Another Woman's Son (Harlequin Romance) Page 7
He peeled another top sheet off a section and pushed the rest to her. “Faith thought I worked too much.” He looked at Tony, who’d crawled to the runner in the hall and begun to bang on the rug between smacks on his homemade drum. “I worked longer hours after I started to dread coming home.”
“Dread?” Isabel wrapped a salad plate. “Faith never told me.”
“I’m guessing Will heard about it.” He shrugged as if the thought didn’t hurt either of them and then he reached for a salad bowl. “She said she wanted more, that she was bored, alone with Tony all day, no one to talk to. Even you had volunteer work.”
“Even I,” Isabel said. “As if I was a kindred bored spirit.”
“Weren’t you?”
“My best times were playing with Tony and Faith. But I kept busy. You know how volunteer committees operate. The wives of the really important men are in charge. I was a gofer—which Will never understood.”
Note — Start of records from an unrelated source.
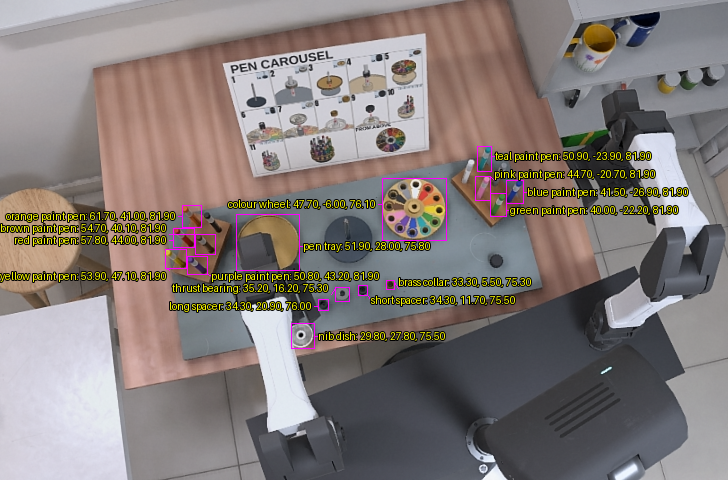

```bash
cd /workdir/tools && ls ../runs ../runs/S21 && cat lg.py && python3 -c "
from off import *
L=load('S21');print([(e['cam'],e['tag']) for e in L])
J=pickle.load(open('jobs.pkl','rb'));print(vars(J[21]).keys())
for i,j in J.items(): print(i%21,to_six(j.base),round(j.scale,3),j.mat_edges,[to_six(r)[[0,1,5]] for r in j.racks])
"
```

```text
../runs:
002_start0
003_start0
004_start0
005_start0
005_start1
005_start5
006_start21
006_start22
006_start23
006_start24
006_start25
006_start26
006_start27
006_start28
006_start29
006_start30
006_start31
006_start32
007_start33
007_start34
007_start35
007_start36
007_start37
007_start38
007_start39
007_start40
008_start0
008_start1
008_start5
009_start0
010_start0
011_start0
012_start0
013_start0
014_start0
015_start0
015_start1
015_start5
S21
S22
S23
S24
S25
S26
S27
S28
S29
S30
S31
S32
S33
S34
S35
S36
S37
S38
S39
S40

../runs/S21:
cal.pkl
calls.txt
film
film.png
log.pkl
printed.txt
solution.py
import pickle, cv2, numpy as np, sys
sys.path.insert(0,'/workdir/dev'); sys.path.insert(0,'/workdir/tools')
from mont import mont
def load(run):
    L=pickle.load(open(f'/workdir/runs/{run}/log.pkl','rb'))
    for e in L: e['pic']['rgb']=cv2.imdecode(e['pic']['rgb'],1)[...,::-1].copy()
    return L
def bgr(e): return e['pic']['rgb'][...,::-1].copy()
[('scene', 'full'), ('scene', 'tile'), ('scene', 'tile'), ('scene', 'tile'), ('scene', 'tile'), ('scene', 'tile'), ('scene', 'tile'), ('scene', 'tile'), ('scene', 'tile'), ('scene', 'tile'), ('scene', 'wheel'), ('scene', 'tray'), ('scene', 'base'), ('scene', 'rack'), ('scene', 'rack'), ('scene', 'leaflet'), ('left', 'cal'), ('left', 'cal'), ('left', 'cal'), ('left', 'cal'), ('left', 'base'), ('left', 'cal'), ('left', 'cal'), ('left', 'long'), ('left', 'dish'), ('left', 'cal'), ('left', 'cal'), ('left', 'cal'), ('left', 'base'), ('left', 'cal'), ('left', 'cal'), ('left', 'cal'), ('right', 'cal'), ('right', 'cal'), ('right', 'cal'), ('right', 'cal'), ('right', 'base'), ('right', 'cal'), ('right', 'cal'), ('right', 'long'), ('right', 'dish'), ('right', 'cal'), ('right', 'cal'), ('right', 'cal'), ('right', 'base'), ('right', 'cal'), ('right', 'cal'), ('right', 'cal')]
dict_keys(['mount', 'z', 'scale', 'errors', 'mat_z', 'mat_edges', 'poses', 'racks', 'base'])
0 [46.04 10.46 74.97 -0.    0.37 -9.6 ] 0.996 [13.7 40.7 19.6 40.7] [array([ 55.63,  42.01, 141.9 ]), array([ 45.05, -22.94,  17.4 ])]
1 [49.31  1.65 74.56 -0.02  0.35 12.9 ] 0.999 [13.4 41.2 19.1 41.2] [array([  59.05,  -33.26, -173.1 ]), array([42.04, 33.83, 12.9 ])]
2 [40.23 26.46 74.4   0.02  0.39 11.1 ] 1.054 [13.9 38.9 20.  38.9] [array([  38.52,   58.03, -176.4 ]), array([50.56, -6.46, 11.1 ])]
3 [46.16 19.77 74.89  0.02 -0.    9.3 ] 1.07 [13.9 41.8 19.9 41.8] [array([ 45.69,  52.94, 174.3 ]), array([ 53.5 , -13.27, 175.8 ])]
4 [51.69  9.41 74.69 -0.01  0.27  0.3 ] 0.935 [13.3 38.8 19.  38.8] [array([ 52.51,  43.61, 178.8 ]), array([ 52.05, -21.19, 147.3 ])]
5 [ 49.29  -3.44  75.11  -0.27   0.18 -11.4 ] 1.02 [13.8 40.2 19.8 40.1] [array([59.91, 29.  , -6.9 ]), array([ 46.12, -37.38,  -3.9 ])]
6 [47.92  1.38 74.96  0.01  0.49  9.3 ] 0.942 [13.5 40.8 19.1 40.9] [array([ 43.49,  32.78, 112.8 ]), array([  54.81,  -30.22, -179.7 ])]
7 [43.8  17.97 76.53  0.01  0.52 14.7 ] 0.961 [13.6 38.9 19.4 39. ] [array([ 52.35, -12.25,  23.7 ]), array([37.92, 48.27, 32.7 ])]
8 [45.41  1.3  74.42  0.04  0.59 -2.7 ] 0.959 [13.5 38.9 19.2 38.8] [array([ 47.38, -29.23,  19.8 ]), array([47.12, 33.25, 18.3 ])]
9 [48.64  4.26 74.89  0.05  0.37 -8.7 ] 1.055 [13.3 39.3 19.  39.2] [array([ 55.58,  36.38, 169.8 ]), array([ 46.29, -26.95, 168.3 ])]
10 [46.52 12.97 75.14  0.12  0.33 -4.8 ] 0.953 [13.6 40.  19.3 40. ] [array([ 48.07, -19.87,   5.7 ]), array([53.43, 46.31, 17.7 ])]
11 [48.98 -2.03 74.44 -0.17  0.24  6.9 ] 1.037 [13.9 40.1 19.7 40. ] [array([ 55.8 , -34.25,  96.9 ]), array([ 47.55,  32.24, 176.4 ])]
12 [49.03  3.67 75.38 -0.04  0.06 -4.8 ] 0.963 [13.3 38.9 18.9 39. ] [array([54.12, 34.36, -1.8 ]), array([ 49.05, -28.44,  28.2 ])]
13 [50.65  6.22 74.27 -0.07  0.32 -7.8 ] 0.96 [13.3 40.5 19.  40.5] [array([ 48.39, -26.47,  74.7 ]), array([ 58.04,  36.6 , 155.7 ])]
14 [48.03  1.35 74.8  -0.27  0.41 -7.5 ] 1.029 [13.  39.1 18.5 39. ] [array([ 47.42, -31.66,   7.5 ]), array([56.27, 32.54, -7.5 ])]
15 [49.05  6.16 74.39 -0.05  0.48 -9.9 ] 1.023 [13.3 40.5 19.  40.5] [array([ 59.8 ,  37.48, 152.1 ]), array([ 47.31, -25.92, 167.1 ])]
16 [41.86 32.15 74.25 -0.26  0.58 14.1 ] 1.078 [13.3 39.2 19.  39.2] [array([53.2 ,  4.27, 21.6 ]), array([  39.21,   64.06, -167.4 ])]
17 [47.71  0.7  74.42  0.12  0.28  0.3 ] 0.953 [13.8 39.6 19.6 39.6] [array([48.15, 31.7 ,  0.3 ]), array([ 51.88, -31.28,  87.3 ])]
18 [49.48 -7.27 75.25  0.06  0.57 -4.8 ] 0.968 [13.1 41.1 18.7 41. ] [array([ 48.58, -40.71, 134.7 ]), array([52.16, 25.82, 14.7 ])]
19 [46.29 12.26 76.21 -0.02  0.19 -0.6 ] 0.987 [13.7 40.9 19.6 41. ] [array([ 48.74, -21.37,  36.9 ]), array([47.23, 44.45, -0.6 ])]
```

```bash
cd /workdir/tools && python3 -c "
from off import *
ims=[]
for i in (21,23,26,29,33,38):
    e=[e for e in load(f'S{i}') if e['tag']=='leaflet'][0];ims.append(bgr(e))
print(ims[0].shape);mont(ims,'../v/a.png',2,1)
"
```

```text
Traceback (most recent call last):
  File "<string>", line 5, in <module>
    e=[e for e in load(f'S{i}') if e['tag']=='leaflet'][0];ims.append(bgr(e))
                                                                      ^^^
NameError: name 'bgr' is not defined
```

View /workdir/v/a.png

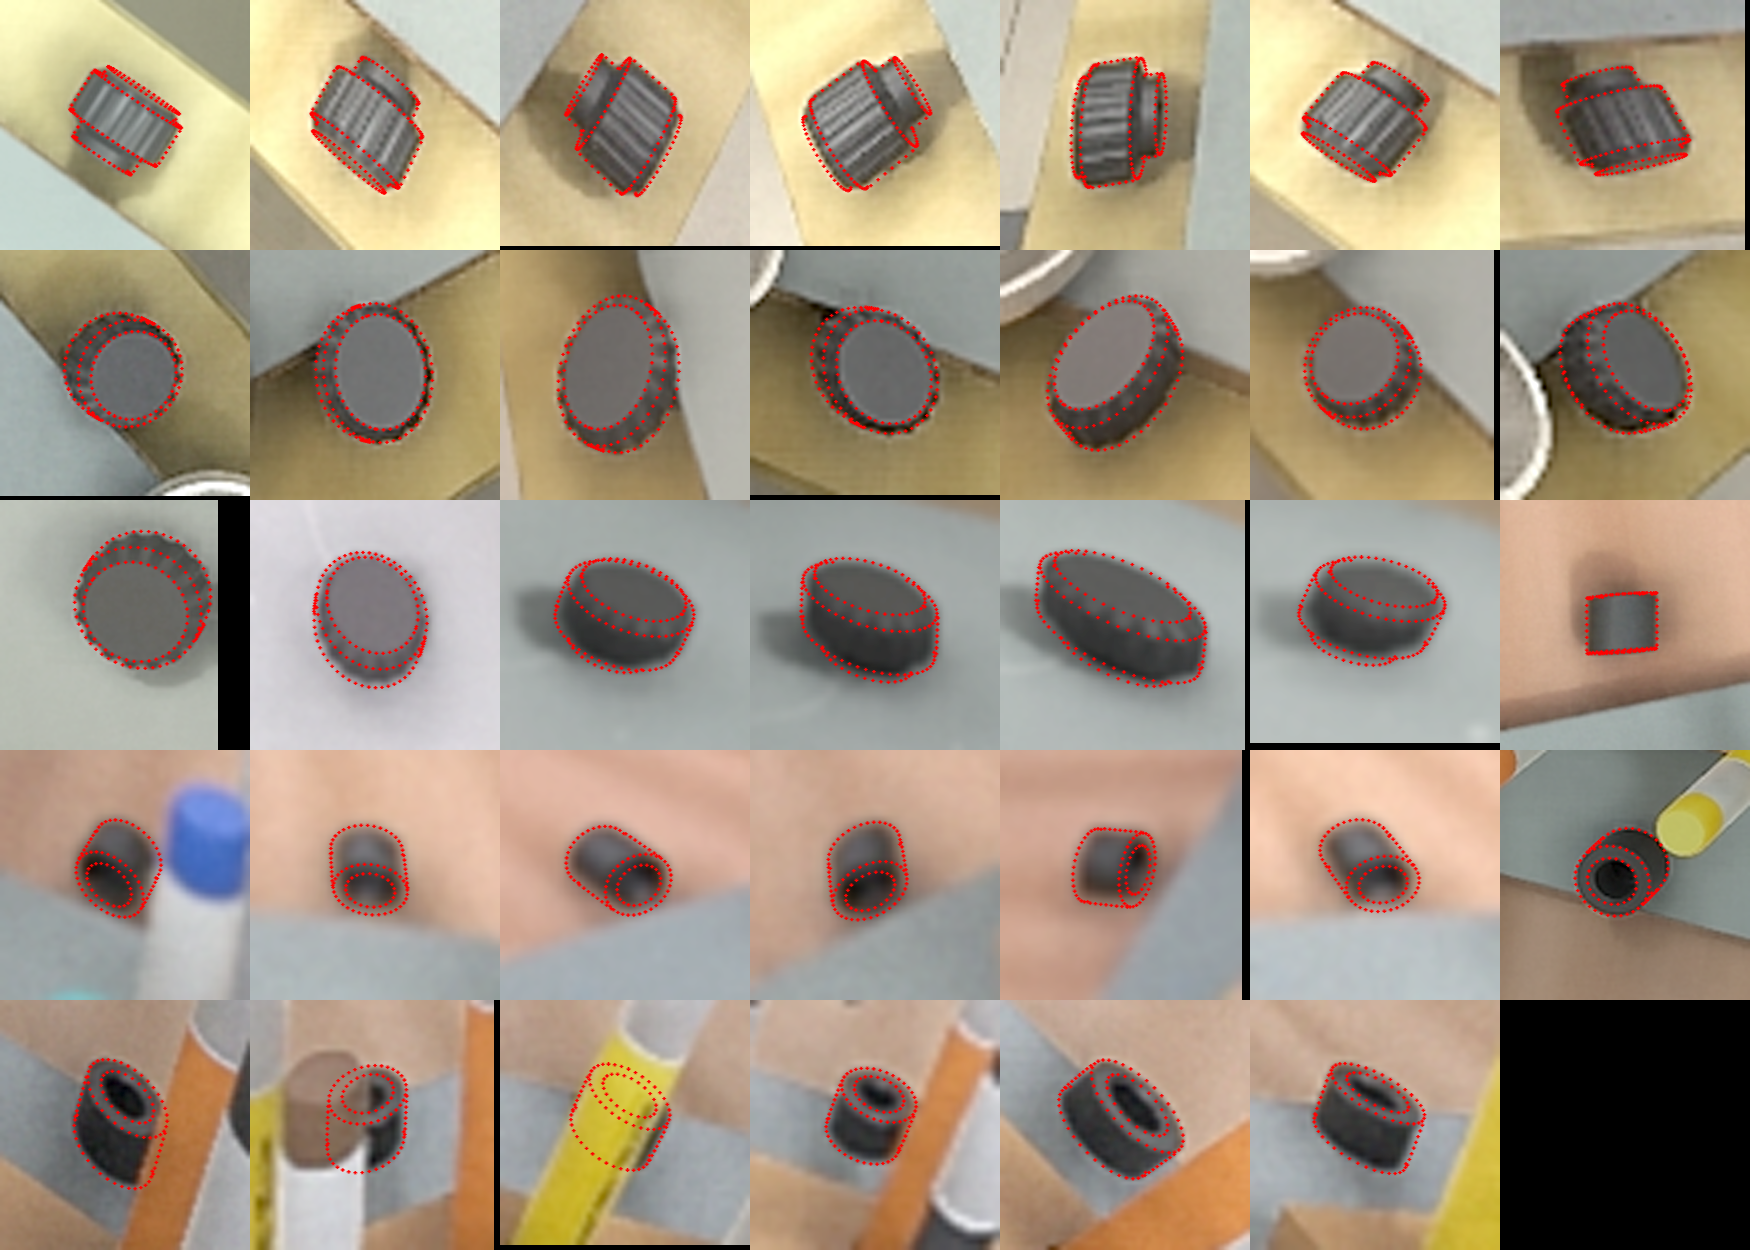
“Neither did Faith. She refused to be anyone’s lackey, as she put it, and she didn’t want to leave Tony long enough to take what she called a ‘real’ job.”
“She said that?”
“She had a degree. I suggested work might keep her from being so bored.”
“Why do guys always try to solve your problems with advice?” He looked mystified, as if he’d done his best. It wasn’t his fault advice was rarely what a woman wanted from her husband. “Did she tell you what was wrong?”
“Never. More than a year ago, I realized she’d withdrawn, but she insisted she only wanted Tony and his dad.” His voice broke. “I couldn’t bring her back, and I never expected Tony’s dad was my friend.”
His voice, dripping in pain, froze Isabel. She clutched a plate in one hand and crumpled a piece of newspaper in the other. Her sister had been cruel.
“Her problem was with me,” Ben said. “If I’d been the man she needed, she wouldn’t have turned to Will for more.”
“I’m speechless.” She couldn’t look at him. “First, we’re on shaky ground because I don’t want to know more bad stuff about my sister or my lousy husband. Second, I don’t think we should blame ourselves because neither one of them was honest or honorable.”
“Will finally told you.”
“Because I gave him an ultimatum.” Had she brought down her marriage with an emotional challenge? “I said I wanted a baby or it was time to move on.”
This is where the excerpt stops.